La autocrítica post derrota es ámbito
propicio para las venganzas de diversa índole y los inacabables (además de
estériles) pases de factura. Quienes malquieren a Cristina dirán que ella es en
definitiva la responsable; los peronistas más tradicionales apuntarán contra
las zonceras de la Cámpora; los ultrakirchneristas no tardarán en señalar
traidores y defecciones; los que odian a Massa dirán que la culpa es de la
tibieza del candidato; los sindicalistas se quejarán de no haber sido
escuchados; los movimientos sociales clamarán por la defraudada santidad de los
pobres; todos coincidirán en menoscabar a Alberto, quien hizo méritos en
términos de inoperancia para cosechar sufragios negativos por doquier, aunque
no siempre enteramente justos. Los conservadores en temas sociales achacarán
culpas al feminismo o las políticas de género y los progresistas al
conservadurismo larvado; cada cual aprovechará para enrrostrar al peronismo
derrotado el pecado original de las opiniones que no comparten.
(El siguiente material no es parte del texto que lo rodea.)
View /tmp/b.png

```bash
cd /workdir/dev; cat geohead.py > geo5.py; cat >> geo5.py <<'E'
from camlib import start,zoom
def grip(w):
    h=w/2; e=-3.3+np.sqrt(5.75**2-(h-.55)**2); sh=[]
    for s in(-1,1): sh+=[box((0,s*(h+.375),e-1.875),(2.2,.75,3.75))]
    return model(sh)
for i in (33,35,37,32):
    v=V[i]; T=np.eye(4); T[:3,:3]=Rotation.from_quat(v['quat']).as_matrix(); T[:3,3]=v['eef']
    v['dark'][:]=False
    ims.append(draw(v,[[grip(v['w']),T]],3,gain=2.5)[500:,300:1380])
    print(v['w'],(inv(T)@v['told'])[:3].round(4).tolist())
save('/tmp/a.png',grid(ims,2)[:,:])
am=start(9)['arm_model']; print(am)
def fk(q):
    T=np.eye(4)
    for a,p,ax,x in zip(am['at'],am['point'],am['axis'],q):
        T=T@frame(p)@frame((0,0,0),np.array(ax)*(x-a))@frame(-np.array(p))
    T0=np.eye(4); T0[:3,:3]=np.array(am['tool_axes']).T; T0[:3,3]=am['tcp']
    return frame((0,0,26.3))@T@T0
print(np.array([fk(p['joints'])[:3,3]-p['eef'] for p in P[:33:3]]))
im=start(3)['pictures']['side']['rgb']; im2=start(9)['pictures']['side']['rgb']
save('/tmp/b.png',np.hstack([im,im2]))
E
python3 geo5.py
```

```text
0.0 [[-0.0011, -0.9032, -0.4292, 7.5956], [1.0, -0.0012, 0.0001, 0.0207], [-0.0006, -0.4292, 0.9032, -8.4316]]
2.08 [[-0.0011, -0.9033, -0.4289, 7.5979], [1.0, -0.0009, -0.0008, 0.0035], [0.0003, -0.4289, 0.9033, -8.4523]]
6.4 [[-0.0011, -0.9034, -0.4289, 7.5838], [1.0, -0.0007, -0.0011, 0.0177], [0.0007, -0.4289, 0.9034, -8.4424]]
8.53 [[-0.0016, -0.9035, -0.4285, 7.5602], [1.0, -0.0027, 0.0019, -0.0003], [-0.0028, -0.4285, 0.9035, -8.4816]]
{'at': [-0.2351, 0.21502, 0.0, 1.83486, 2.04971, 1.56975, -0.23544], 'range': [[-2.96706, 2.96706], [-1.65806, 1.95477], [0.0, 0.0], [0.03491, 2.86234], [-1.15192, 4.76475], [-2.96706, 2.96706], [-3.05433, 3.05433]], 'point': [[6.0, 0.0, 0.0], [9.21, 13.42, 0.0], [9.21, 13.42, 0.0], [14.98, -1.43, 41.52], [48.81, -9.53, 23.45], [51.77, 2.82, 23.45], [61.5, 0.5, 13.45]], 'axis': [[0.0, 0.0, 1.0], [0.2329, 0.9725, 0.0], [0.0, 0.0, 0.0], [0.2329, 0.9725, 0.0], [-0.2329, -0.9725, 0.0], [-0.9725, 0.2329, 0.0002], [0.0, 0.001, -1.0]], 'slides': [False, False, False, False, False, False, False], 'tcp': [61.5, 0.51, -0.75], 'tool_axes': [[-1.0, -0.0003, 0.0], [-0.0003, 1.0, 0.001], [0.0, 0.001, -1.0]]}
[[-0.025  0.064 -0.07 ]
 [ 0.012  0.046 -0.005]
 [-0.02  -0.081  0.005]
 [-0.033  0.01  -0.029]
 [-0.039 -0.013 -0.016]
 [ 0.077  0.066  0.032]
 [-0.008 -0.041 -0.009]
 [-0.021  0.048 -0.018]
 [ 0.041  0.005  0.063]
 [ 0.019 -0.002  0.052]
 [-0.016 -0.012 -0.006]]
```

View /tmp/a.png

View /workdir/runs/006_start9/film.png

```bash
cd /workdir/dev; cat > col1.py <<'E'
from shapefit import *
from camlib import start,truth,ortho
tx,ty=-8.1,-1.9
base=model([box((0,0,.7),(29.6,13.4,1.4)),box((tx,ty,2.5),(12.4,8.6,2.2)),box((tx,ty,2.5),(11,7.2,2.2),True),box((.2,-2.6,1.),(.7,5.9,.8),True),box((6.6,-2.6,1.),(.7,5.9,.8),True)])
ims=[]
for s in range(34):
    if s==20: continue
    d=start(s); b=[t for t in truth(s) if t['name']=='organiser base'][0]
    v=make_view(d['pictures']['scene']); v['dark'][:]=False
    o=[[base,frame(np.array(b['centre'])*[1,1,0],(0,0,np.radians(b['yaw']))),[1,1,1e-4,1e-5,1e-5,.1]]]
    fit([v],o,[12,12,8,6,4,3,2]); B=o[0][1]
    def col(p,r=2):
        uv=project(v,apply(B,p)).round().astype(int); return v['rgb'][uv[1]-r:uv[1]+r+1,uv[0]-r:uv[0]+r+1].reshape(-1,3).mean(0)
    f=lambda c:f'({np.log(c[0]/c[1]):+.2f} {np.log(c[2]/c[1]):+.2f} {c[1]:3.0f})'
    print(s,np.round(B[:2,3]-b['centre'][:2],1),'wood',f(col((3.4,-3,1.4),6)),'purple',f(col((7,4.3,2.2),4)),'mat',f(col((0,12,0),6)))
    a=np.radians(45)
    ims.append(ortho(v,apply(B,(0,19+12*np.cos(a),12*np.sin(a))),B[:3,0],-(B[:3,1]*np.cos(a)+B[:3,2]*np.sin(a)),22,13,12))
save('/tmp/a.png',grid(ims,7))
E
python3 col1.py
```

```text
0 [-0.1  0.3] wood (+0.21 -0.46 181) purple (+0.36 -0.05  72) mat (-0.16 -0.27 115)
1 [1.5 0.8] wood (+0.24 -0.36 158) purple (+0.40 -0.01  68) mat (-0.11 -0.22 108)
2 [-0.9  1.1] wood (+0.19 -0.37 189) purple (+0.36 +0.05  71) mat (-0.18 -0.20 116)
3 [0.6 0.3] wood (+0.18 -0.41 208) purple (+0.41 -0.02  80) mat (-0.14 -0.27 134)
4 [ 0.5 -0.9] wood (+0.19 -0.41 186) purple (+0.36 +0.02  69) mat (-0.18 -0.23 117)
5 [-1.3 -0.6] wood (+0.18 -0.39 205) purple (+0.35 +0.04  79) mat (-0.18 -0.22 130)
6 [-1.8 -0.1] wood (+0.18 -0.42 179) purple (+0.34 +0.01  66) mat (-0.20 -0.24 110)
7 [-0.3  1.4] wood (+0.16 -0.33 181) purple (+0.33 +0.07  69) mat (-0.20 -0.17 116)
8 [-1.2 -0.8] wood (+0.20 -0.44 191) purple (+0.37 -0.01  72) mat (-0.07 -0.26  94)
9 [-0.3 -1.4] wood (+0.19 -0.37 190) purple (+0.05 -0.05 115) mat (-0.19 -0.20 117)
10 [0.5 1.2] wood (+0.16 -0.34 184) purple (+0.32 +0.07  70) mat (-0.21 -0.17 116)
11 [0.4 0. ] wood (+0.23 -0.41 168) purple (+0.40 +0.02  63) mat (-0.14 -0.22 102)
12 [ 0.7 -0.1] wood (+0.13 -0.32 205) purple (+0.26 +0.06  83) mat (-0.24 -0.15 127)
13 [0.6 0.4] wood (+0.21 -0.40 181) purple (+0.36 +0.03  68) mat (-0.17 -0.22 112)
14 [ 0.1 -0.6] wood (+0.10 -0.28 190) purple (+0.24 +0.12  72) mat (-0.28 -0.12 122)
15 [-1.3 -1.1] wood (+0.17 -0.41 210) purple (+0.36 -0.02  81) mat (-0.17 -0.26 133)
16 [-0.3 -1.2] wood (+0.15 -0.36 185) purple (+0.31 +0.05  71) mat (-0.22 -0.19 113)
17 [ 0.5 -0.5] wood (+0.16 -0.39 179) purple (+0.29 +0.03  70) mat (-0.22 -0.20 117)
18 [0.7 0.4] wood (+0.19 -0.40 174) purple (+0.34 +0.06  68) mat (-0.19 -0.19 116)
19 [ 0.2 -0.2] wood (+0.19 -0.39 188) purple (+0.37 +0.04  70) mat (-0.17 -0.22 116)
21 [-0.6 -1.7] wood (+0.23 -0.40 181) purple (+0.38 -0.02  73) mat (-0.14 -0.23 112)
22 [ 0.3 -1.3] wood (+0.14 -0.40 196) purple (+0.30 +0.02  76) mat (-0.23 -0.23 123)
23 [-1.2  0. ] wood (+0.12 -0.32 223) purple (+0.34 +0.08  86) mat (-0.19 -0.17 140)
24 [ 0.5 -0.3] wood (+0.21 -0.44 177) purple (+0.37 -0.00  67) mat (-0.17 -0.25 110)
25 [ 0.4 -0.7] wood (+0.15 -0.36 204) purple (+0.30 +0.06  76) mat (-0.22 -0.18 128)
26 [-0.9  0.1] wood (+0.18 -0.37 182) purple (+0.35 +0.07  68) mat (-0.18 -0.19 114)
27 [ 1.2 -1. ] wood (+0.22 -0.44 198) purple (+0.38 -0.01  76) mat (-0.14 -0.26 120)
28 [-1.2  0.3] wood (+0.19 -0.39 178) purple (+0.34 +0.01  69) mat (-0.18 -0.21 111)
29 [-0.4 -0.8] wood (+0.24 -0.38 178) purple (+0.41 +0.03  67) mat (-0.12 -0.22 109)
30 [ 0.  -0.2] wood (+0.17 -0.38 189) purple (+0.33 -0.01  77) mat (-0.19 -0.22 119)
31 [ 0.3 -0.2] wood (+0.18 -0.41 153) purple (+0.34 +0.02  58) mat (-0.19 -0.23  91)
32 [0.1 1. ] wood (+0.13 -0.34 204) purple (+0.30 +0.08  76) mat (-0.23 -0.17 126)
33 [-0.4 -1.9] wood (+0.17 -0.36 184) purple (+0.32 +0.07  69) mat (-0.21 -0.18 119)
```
Este ejercicio
–aunque en algunos casos puntuales revista apariencias de razón- dista de ser
útil, como tampoco lo es el repartir culpas individuales por los yerros
colectivos.
En las líneas que siguen
procuraremos evitar en lo posible los señalamientos individuales y nos
limitaremos a algunas reflexiones con intención constructiva, basadas en una
premisa: reconstruir el peronismo implica siempre, de alguna manera,
reflexionar sobre sus orígenes y razón de ser. Nunca se puede emprender este
camino si se pierde vista el legado duradero y no envejecido del fundador del
movimiento. Sostendremos asimismo una premisa: no se reconstruye el peronismo
con menos peronismo sino con más. Y trataremos de mostrar que, sin pretender
congelar el peronismo en doctrinas de otras épocas, los fracasos del peronismo
post-dictadura se vinculan con ciertas traiciones, incomprensiones o abandonos
de las concepciones de Perón, a quien en distintos períodos se intentó tachar
de caduco o superado, sin que se proveyera algo realmente superador.